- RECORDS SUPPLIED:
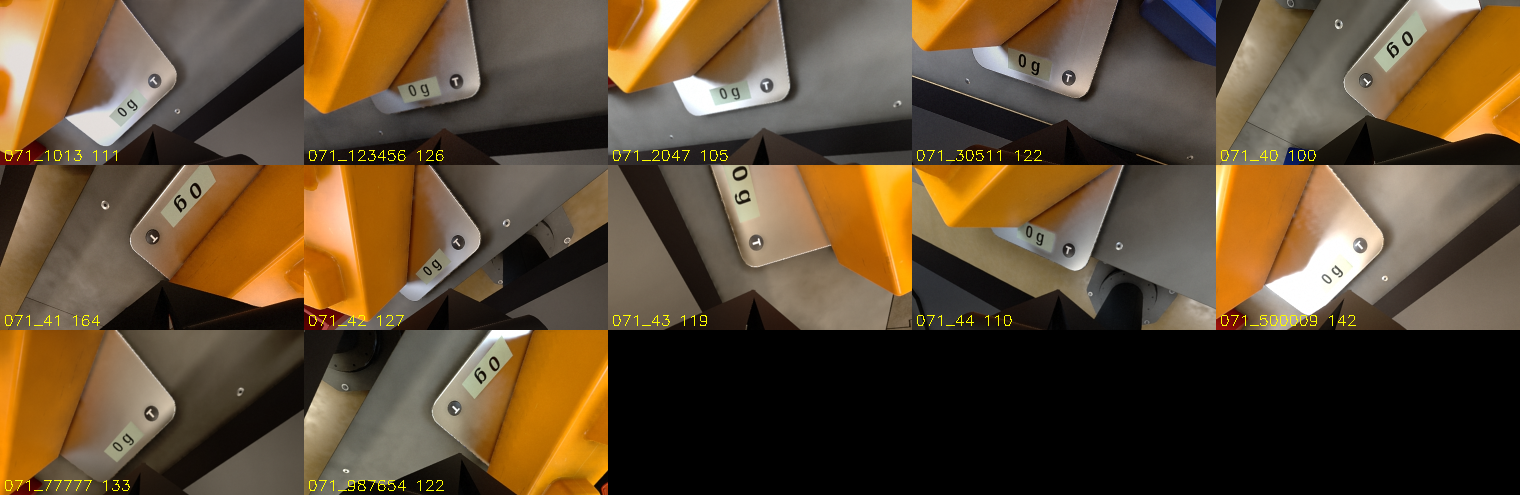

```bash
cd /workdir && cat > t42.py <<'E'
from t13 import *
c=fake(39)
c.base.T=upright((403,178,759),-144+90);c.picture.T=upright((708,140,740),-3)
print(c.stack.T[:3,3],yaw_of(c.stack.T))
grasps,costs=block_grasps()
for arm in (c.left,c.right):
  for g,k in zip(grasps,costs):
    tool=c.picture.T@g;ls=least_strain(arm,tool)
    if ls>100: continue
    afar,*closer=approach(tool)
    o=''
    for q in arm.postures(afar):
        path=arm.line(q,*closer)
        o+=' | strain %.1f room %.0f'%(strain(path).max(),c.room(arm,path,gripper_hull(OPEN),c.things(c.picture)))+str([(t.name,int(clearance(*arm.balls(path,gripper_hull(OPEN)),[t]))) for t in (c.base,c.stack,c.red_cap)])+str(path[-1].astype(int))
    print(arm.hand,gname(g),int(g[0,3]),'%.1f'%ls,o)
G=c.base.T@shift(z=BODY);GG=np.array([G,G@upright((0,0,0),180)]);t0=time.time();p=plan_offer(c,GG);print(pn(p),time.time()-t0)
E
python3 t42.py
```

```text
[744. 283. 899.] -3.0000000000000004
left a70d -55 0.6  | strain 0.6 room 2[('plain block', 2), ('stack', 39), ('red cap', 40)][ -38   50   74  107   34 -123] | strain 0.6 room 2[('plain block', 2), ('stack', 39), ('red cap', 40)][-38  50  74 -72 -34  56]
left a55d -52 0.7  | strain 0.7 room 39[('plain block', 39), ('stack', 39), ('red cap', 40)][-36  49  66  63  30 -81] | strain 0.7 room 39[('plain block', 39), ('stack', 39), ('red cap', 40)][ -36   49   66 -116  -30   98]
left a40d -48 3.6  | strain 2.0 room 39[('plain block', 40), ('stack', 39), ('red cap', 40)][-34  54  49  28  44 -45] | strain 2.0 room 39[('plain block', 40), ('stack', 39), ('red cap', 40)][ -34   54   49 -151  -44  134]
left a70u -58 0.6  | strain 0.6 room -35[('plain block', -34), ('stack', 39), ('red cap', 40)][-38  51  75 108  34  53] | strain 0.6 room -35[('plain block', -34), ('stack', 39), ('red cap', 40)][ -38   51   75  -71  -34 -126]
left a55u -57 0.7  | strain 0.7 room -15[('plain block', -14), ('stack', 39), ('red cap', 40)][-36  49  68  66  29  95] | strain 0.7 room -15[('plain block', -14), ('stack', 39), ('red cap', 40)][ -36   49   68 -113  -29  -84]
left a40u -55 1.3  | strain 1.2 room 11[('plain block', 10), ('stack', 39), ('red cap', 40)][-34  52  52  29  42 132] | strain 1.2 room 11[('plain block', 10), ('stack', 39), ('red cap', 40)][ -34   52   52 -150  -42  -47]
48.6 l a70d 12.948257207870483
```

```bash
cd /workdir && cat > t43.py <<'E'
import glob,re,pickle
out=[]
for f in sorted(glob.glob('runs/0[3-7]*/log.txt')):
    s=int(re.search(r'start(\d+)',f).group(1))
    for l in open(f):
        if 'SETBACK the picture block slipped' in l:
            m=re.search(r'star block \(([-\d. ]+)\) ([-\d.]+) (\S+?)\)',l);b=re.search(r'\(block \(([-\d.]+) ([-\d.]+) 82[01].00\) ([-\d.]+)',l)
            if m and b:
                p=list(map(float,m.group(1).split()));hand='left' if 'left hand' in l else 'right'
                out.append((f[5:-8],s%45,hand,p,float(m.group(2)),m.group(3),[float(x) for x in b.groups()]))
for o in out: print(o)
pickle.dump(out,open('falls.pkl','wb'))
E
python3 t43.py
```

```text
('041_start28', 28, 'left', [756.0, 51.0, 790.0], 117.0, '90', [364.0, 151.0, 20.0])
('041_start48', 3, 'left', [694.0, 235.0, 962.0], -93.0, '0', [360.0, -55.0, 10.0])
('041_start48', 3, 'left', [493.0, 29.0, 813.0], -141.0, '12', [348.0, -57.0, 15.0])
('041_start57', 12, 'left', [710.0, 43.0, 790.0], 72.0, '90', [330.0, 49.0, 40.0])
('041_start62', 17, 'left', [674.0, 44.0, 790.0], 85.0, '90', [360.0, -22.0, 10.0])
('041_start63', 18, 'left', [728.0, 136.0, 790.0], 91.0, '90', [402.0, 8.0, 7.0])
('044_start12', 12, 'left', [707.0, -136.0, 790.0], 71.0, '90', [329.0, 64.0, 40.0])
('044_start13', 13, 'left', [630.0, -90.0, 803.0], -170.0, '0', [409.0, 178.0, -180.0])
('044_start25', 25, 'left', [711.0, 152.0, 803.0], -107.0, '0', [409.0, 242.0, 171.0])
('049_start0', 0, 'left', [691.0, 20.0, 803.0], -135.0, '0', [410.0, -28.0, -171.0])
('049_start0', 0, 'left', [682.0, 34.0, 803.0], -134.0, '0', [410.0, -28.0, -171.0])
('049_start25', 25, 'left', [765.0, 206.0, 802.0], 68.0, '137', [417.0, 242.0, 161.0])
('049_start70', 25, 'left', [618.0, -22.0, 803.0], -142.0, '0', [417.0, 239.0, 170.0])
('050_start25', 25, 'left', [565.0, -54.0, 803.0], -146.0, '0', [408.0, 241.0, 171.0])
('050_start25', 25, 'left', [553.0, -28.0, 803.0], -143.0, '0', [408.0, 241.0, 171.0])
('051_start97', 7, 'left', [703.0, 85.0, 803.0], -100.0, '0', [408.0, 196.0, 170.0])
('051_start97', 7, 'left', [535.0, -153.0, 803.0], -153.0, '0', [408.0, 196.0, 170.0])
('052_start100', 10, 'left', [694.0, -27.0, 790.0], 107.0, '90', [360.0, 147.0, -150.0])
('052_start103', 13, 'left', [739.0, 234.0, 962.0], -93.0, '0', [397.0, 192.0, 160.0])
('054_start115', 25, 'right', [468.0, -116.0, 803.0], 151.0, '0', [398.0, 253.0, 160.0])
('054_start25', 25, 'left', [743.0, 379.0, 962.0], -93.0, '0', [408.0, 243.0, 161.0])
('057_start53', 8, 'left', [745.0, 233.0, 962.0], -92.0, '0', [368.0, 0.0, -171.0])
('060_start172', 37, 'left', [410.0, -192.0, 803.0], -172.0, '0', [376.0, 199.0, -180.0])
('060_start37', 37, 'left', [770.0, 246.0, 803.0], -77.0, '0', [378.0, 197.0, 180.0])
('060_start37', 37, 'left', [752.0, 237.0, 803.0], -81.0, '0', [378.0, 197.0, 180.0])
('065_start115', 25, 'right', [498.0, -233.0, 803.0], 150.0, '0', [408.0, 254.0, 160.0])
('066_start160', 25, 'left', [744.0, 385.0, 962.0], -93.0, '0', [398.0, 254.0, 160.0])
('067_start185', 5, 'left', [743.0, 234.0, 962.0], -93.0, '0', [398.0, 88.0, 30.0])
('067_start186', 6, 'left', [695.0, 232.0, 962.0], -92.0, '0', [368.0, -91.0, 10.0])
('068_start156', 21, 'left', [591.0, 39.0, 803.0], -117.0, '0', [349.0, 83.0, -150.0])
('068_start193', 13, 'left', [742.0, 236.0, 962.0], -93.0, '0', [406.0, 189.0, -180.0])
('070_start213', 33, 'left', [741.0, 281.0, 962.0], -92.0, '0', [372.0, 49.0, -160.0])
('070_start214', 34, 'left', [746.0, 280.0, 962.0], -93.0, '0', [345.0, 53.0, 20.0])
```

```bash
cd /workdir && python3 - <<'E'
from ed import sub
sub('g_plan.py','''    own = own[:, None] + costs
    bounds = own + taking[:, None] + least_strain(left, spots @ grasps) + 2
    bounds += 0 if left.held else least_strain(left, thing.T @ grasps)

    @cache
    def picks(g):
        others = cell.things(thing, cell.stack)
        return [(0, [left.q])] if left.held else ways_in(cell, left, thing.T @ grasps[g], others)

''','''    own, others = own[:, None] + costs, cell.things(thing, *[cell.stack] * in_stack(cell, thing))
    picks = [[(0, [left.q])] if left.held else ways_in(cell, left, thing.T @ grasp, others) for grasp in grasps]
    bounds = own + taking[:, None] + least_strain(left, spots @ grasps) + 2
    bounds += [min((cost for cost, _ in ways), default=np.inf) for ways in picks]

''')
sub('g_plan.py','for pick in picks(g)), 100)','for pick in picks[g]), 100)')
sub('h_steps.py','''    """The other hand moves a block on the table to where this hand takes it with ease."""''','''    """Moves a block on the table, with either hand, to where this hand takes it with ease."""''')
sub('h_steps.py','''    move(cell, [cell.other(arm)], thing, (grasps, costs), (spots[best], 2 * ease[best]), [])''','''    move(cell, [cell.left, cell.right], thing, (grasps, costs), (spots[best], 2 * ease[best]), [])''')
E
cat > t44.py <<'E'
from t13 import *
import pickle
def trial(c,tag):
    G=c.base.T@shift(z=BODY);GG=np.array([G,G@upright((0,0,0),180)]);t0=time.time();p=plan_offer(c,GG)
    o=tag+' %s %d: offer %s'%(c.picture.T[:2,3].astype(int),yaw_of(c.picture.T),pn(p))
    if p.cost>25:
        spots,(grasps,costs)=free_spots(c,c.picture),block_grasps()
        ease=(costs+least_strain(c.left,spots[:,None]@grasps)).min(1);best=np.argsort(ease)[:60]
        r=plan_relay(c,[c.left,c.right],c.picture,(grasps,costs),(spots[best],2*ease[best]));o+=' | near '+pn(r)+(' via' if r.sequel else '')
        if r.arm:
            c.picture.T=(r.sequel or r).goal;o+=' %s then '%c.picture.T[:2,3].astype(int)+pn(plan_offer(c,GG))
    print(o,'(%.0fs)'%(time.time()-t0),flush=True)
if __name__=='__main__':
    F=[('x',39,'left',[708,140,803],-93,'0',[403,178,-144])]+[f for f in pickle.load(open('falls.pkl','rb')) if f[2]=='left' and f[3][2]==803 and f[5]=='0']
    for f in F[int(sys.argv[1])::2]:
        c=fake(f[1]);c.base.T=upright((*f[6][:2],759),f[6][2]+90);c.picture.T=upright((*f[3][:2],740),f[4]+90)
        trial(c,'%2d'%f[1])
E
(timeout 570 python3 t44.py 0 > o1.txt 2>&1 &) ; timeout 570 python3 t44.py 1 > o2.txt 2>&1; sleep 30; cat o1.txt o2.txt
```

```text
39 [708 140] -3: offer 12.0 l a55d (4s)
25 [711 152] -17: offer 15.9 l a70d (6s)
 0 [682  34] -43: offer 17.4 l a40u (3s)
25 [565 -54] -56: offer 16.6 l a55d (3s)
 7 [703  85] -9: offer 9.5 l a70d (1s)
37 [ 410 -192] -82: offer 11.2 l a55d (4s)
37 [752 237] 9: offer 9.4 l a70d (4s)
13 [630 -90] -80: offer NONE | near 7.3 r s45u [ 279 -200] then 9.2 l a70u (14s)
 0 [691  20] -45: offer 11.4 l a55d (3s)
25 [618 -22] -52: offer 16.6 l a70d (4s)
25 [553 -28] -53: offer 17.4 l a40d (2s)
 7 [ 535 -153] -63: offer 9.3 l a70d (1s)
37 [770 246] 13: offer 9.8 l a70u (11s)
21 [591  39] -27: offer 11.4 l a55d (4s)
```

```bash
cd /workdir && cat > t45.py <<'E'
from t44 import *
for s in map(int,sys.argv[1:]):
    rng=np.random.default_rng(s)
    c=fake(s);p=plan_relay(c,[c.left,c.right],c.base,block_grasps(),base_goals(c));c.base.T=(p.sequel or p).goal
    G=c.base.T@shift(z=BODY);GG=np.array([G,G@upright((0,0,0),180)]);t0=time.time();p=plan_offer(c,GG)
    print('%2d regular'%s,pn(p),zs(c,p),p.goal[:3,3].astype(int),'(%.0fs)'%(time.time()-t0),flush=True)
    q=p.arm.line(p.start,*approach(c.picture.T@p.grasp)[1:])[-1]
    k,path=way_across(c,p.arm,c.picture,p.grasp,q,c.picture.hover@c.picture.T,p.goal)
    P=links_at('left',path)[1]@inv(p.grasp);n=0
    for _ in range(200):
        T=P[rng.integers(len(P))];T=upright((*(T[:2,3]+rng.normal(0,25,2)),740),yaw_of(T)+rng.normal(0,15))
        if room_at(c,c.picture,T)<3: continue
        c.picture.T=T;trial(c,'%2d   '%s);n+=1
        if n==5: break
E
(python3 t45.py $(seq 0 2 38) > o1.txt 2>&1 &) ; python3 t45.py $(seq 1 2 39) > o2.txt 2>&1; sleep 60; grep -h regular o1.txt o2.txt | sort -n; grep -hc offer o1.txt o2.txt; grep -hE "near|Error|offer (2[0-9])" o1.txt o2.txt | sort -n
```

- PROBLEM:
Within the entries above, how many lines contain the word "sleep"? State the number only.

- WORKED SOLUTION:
2